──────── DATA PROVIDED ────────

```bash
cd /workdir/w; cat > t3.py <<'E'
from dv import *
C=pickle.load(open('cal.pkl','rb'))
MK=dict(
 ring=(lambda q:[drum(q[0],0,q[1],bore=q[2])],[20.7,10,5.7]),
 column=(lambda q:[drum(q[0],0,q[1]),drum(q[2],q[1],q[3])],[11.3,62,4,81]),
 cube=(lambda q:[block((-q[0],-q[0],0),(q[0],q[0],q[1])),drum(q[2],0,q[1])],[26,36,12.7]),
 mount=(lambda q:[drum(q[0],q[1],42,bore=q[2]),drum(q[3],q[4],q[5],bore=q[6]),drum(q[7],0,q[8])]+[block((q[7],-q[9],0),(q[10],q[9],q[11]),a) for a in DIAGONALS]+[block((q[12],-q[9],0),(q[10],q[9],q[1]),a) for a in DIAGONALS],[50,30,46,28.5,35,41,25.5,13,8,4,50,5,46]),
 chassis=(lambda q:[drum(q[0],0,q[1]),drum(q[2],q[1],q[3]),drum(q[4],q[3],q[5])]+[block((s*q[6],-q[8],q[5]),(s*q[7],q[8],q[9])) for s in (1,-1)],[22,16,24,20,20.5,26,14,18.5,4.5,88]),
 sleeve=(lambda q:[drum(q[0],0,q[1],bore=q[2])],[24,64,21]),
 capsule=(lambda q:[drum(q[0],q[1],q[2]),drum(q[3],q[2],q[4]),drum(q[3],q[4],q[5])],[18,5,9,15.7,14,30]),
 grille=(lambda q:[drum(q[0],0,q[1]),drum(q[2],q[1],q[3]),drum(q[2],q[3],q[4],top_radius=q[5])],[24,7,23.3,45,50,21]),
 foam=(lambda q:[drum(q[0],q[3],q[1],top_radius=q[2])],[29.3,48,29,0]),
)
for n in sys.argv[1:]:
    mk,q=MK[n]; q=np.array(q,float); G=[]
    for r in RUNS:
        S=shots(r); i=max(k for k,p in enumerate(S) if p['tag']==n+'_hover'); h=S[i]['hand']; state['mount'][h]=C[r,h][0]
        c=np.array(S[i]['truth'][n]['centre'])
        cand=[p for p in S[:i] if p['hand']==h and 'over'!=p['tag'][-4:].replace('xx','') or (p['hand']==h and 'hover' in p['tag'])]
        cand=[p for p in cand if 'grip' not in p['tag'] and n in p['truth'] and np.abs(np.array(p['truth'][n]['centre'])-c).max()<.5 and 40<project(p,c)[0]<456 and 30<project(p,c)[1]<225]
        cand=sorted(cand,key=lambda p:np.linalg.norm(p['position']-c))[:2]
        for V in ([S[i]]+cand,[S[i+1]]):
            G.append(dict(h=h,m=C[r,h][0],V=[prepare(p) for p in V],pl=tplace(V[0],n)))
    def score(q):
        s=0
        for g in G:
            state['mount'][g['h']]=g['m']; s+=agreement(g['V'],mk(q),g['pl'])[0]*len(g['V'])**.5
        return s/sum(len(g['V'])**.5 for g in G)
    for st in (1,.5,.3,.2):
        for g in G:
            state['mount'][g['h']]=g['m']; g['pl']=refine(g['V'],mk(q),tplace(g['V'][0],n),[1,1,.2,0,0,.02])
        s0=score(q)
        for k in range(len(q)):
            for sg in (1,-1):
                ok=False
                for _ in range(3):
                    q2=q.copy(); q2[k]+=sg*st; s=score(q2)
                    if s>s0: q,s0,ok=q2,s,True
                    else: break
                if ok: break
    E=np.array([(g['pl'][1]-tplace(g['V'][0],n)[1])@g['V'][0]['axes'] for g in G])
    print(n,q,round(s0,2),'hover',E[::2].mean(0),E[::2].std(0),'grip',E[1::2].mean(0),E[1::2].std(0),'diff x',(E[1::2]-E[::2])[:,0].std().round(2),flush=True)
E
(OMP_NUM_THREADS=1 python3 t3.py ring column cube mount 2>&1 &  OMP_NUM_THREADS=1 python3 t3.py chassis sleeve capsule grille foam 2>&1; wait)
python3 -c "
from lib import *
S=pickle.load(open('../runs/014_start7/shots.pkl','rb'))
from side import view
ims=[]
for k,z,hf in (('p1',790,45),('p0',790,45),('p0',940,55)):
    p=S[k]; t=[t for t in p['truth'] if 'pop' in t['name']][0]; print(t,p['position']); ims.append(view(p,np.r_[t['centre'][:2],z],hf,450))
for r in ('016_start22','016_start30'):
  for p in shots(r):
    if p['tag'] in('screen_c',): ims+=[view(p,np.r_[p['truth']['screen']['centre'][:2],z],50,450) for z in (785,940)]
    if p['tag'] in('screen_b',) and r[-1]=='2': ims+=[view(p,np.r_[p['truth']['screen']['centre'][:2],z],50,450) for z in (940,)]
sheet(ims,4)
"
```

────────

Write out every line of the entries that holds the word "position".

        cand=sorted(cand,key=lambda p:np.linalg.norm(p['position']-c))[:2]
    p=S[k]; t=[t for t in p['truth'] if 'pop' in t['name']][0]; print(t,p['position']); ims.append(view(p,np.r_[t['centre'][:2],z],hf,450))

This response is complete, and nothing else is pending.